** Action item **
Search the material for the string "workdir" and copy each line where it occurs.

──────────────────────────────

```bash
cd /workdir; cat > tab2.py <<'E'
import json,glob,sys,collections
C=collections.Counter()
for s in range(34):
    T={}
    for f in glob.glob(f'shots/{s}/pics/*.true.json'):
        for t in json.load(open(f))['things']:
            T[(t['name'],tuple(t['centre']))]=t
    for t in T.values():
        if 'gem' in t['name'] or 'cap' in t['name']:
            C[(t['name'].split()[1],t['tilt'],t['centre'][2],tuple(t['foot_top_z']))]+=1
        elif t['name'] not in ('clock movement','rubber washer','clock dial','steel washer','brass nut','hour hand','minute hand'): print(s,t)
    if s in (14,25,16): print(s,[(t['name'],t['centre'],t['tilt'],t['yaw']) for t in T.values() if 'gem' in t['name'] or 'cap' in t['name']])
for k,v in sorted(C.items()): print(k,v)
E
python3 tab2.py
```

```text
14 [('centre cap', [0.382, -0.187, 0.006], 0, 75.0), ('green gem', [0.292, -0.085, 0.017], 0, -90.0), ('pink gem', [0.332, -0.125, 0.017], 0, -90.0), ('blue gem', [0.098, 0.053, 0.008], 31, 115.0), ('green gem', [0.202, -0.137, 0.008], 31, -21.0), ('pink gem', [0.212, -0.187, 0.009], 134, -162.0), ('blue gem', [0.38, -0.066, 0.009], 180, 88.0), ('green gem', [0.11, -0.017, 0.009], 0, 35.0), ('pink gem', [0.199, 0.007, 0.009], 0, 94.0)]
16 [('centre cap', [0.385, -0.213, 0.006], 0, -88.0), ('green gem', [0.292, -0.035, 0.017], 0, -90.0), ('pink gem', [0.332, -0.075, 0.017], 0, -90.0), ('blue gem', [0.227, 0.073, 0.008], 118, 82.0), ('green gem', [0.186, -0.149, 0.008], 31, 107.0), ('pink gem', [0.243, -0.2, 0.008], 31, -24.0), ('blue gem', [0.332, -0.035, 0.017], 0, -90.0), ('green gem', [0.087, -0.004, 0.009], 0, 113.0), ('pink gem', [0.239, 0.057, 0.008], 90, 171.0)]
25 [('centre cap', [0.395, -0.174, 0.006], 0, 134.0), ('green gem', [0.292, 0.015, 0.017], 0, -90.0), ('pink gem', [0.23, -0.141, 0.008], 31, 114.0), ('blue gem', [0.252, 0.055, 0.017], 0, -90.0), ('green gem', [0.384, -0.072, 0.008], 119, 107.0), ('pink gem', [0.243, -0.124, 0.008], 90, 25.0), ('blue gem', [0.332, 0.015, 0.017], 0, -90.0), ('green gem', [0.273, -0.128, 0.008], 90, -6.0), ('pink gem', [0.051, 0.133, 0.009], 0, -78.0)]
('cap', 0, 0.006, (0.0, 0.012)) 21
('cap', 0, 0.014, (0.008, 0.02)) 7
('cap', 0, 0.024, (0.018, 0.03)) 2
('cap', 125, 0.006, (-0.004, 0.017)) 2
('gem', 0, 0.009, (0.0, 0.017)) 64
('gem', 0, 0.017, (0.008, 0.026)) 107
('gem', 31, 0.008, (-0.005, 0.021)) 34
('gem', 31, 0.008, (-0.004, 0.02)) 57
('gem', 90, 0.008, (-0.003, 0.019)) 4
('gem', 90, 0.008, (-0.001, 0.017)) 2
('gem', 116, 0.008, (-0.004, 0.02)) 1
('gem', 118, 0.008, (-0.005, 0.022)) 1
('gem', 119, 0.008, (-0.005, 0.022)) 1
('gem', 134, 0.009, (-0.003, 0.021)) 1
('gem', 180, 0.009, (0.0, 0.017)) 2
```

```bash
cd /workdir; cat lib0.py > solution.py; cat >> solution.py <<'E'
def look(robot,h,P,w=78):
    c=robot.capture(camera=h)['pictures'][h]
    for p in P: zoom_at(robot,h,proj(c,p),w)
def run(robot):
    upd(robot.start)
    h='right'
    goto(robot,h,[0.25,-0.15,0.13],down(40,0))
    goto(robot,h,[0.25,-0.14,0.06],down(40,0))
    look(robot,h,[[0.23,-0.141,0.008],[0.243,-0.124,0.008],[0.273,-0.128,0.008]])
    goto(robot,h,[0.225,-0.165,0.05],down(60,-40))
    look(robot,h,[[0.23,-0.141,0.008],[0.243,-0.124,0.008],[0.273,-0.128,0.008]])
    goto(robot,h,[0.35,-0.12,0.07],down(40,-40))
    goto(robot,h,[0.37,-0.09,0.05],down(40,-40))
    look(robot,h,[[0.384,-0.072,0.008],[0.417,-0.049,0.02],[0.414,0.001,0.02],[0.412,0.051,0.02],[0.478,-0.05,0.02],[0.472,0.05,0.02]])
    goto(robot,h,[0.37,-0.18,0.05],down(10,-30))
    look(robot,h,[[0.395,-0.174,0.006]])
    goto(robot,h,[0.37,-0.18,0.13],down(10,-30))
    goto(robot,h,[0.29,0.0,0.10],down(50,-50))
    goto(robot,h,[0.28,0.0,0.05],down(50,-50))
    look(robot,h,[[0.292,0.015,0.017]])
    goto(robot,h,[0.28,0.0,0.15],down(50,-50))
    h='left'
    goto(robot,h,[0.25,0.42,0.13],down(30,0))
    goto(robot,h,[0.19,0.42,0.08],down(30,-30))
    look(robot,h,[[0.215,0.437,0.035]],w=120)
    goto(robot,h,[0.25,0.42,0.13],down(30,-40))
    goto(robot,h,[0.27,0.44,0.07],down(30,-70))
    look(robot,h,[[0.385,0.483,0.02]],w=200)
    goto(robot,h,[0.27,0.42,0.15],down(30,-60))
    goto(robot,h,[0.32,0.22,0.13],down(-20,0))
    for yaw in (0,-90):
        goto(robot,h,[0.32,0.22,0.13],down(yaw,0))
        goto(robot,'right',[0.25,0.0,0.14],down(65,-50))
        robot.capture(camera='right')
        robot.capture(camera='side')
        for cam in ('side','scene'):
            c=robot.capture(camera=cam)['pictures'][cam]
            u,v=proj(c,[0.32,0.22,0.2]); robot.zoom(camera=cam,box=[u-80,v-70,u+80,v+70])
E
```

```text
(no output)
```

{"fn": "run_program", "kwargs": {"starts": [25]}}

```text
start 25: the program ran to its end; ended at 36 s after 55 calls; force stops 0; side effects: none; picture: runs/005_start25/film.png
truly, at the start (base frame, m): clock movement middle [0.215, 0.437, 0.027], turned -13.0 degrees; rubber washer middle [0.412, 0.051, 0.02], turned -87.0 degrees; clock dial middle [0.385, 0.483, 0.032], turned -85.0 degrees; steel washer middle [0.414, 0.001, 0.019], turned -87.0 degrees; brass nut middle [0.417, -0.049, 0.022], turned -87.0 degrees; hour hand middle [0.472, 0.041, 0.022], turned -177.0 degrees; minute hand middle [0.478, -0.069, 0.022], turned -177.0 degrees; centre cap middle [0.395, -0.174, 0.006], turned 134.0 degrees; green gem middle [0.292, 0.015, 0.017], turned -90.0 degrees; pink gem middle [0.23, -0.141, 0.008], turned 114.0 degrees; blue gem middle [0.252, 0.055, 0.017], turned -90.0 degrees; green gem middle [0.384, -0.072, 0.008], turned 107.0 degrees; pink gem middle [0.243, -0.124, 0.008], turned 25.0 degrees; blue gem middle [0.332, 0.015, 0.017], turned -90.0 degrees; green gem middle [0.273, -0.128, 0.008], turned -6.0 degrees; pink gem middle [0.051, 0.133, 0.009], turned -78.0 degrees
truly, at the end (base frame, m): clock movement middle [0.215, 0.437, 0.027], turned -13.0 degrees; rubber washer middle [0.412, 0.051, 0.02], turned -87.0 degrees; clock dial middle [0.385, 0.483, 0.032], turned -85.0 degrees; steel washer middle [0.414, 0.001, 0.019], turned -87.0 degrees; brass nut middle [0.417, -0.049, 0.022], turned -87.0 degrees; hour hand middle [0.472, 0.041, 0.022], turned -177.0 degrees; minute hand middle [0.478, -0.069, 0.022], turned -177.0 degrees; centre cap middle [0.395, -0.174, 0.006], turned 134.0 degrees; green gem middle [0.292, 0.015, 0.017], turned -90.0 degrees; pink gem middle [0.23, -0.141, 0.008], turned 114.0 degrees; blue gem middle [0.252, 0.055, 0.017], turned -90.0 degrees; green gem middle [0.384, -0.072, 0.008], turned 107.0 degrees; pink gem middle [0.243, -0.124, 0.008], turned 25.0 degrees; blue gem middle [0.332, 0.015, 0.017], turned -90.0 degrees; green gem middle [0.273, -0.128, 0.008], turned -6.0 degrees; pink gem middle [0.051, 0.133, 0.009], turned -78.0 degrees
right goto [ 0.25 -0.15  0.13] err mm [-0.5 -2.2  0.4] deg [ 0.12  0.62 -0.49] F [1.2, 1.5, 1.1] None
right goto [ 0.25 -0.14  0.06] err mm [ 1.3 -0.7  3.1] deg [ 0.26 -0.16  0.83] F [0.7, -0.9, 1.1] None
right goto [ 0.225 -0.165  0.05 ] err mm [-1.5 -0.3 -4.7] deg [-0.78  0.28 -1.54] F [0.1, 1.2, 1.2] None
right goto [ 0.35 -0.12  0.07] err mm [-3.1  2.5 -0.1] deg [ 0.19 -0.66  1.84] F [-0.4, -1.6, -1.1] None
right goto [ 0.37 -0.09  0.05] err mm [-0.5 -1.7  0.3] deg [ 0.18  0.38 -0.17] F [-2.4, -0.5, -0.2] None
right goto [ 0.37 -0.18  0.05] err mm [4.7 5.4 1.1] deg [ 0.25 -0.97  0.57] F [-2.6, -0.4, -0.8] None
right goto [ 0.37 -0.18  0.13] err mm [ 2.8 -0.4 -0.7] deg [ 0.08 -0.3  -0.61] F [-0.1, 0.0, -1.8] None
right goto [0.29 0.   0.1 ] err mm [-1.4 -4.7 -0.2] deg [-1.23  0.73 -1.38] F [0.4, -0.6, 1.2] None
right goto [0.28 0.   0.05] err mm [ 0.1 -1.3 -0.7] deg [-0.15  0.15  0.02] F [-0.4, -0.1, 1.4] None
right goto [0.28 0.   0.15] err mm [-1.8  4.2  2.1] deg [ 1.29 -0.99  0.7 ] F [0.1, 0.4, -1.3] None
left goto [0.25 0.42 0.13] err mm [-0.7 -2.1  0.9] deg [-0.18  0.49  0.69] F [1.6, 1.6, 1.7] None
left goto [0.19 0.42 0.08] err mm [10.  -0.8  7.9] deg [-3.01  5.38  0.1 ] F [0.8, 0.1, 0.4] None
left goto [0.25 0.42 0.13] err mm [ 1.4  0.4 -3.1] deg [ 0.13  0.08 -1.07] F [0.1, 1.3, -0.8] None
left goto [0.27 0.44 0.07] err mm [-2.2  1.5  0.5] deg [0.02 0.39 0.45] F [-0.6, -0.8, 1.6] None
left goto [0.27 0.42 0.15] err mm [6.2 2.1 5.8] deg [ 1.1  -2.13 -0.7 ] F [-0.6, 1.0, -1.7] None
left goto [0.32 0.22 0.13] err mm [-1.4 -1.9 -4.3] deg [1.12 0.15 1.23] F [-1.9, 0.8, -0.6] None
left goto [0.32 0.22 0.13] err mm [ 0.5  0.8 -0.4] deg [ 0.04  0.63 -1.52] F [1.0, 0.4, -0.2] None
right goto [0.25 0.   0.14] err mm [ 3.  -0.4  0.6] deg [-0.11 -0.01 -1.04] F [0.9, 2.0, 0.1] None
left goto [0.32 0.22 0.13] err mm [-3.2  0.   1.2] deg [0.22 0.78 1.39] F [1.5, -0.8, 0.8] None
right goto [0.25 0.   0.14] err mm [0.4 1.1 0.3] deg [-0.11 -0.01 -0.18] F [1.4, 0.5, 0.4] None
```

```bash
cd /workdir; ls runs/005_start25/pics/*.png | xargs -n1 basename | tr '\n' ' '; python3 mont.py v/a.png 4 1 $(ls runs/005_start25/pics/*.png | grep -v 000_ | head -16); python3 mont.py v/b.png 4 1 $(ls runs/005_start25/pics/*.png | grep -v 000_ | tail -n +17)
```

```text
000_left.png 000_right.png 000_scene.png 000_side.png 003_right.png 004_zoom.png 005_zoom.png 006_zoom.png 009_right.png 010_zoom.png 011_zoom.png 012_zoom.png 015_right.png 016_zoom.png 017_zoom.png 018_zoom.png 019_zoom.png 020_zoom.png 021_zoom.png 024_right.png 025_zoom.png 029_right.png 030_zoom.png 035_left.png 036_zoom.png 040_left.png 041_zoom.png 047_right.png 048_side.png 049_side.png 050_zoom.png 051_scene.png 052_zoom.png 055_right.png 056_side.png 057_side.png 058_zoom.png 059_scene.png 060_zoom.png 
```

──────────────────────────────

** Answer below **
cd /workdir; cat > tab2.py <<'E'
cd /workdir; cat lib0.py > solution.py; cat >> solution.py <<'E'
cd /workdir; ls runs/005_start25/pics/*.png | xargs -n1 basename | tr '\n' ' '; python3 mont.py v/a.png 4 1 $(ls runs/005_start25/pics/*.png | grep -v 000_ | head -16); python3 mont.py v/b.png 4 1 $(ls runs/005_start25/pics/*.png | grep -v 000_ | tail -n +17)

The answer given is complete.